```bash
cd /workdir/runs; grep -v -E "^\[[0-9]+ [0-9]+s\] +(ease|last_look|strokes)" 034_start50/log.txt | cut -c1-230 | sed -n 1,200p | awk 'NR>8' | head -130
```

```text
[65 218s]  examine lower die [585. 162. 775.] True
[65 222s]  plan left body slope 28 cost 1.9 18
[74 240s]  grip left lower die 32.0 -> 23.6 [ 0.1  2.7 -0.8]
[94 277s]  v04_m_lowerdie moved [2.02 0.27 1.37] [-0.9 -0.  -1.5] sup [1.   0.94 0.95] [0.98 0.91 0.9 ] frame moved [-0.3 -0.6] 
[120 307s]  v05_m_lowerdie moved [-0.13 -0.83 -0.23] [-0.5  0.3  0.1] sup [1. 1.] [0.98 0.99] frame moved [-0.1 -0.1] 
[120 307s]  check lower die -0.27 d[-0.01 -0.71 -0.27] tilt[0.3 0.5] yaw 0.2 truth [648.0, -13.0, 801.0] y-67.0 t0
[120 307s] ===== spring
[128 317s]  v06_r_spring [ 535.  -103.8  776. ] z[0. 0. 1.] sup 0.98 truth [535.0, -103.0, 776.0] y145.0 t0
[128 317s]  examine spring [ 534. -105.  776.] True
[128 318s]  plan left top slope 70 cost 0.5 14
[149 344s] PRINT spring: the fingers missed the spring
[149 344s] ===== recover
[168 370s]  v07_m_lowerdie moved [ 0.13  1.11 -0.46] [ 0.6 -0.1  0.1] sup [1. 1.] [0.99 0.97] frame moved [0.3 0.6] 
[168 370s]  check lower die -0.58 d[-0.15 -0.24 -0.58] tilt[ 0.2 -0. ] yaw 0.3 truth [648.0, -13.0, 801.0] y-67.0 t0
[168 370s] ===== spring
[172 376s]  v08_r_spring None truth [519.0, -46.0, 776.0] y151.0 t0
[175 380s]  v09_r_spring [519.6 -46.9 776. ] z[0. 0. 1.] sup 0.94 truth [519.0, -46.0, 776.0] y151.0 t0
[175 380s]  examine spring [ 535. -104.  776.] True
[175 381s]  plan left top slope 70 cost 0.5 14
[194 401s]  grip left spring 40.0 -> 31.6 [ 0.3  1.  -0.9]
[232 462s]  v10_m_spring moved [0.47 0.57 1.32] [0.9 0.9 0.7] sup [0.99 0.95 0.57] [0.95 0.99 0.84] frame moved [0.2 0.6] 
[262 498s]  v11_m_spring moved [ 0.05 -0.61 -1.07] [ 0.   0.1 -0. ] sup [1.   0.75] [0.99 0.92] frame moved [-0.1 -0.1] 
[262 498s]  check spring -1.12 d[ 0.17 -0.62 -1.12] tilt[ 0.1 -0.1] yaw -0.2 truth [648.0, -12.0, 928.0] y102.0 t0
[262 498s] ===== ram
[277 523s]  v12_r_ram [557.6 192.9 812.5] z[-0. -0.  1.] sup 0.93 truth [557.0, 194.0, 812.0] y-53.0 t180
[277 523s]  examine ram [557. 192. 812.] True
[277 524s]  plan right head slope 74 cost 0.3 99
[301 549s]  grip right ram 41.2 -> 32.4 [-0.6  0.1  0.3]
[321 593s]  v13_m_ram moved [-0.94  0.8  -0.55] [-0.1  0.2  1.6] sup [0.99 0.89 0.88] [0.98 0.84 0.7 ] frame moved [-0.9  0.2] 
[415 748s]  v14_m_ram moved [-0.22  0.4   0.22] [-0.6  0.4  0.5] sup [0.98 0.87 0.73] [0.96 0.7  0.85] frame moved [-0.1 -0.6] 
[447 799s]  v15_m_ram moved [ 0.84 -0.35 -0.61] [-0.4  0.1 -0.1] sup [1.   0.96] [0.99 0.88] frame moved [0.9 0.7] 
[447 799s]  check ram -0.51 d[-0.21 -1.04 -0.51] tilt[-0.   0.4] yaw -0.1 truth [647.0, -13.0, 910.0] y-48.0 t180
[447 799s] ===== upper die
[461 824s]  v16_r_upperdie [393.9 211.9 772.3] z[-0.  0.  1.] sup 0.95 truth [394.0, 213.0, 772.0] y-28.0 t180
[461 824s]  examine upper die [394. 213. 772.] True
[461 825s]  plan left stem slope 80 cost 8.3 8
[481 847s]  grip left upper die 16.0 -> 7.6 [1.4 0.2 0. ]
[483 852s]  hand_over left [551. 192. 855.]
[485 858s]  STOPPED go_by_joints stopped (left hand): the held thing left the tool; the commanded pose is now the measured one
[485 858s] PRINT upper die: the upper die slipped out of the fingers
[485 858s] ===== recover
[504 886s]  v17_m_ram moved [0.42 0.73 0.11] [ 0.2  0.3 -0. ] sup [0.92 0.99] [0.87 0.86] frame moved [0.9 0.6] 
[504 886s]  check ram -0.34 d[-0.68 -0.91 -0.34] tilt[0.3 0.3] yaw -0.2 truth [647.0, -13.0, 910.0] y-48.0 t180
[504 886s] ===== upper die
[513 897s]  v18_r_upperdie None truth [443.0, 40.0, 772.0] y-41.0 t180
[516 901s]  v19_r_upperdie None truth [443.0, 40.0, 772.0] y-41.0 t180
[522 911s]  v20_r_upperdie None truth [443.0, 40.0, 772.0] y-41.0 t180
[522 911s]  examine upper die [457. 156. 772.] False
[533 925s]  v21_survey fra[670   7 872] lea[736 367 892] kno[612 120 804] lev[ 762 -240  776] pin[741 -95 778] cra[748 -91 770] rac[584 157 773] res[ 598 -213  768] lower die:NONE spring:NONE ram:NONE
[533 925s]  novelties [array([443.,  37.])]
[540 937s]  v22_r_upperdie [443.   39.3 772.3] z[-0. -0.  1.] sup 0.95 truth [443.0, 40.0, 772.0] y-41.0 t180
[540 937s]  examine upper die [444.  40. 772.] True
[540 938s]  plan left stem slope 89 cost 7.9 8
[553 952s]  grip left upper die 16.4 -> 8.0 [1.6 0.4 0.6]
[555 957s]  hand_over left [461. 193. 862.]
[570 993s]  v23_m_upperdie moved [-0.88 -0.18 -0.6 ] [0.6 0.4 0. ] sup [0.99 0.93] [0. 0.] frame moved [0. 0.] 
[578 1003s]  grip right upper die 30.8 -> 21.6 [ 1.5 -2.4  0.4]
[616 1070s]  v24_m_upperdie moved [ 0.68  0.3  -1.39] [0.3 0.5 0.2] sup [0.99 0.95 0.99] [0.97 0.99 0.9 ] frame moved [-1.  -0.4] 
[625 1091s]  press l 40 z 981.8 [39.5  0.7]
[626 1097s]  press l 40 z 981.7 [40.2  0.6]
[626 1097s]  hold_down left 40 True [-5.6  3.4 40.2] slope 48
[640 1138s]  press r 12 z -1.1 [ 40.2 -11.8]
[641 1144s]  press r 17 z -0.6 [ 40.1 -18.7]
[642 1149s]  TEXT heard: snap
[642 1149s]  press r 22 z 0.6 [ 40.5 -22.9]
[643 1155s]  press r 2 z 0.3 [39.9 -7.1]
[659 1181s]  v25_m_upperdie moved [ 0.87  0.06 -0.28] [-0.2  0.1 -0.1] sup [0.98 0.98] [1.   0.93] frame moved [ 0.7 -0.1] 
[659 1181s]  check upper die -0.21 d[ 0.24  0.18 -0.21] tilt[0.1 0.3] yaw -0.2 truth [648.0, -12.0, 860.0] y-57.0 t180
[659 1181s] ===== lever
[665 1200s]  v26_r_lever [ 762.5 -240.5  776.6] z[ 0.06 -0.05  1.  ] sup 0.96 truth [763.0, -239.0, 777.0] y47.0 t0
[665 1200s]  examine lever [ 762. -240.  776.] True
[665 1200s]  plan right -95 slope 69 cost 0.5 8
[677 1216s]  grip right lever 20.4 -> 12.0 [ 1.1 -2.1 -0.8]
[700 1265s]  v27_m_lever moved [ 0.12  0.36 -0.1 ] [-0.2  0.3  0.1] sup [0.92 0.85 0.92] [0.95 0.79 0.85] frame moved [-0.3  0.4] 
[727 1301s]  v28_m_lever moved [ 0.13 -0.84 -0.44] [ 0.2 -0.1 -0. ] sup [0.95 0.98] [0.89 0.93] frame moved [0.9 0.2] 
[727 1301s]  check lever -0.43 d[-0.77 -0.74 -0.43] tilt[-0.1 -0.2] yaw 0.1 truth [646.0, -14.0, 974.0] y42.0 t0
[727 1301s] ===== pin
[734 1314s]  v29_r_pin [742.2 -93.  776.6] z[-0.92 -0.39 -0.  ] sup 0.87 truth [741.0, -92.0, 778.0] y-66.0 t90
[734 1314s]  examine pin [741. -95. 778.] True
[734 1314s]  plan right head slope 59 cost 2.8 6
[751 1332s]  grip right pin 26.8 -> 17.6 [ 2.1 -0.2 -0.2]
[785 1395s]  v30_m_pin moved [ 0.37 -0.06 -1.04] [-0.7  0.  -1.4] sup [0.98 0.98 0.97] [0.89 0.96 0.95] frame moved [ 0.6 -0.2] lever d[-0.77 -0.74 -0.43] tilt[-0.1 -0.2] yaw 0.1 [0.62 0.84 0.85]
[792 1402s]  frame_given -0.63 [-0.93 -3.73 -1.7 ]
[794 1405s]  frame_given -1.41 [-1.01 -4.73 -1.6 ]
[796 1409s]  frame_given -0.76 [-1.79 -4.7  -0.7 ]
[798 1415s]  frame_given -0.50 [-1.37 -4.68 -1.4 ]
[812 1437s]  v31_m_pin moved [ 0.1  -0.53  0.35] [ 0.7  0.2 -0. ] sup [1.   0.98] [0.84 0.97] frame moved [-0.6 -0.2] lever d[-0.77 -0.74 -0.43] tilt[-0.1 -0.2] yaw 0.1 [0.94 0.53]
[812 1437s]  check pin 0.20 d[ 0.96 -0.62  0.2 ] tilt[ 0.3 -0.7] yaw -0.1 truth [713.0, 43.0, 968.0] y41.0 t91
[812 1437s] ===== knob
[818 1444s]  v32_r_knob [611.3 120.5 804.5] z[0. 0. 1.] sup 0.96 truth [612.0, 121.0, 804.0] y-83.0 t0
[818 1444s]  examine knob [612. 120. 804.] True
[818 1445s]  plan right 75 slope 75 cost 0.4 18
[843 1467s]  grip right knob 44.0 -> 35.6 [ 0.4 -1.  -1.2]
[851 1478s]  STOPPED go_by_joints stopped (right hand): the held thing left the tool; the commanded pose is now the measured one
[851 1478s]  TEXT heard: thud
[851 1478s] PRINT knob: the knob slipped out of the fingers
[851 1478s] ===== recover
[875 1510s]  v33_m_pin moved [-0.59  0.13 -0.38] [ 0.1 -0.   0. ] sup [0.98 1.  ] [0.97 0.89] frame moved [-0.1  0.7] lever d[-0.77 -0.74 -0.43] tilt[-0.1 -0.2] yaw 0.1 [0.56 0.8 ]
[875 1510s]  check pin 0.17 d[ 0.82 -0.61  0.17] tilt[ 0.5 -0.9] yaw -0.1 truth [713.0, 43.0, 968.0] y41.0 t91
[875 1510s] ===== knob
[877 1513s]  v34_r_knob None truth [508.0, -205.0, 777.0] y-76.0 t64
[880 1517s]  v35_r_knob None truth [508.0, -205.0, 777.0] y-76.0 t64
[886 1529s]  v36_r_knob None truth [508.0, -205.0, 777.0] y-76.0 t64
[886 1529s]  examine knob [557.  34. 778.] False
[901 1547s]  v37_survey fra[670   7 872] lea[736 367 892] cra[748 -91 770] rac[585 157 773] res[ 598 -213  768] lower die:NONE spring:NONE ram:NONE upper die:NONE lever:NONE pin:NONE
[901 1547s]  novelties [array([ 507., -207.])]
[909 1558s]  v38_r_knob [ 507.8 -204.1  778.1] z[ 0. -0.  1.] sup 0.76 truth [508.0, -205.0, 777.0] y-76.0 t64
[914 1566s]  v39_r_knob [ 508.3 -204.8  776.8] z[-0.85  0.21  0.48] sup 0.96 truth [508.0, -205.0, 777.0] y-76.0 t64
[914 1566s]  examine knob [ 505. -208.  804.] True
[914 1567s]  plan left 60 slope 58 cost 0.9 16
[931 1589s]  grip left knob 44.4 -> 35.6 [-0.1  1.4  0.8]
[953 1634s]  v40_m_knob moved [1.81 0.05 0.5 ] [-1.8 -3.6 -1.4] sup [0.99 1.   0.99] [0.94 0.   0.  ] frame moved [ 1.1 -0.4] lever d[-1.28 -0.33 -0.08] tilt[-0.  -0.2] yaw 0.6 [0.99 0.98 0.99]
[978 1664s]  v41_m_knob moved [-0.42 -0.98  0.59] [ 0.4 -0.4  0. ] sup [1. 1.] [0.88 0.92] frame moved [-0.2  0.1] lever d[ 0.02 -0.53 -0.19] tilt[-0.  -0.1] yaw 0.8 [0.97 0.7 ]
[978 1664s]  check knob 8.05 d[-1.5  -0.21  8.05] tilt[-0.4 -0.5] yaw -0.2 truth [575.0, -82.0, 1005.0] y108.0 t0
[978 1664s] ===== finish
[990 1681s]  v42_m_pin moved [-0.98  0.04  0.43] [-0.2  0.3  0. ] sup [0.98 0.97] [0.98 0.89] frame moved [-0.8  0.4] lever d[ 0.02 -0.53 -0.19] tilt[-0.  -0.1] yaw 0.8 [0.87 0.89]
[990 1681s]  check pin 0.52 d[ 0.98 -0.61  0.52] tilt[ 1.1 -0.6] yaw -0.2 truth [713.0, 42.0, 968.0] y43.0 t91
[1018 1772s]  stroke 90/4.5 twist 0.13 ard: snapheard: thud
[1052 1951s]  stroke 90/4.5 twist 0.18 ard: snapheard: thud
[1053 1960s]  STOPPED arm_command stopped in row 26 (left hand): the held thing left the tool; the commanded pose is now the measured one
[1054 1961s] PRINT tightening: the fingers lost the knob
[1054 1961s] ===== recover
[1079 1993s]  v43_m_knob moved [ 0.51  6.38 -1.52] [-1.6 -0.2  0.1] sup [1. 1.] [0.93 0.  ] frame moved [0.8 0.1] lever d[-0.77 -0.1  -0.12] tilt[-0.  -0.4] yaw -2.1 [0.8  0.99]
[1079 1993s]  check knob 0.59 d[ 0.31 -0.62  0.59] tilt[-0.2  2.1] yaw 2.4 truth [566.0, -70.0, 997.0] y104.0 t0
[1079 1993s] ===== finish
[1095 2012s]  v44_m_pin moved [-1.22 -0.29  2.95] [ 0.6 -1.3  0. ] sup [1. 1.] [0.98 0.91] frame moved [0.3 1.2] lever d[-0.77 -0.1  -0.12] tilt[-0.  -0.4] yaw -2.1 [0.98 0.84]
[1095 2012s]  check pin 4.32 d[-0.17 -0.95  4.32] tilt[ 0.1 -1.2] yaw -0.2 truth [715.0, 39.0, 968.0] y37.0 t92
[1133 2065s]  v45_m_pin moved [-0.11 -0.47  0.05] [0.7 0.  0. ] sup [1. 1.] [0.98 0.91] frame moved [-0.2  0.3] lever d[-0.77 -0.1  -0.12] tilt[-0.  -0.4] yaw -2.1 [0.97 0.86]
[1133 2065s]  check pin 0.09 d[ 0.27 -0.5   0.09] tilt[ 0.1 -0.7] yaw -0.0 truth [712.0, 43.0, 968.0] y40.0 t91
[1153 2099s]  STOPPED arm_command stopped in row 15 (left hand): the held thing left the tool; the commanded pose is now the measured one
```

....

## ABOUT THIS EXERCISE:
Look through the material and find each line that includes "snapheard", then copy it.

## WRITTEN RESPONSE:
[1018 1772s]  stroke 90/4.5 twist 0.13 ard: snapheard: thud
[1052 1951s]  stroke 90/4.5 twist 0.18 ard: snapheard: thud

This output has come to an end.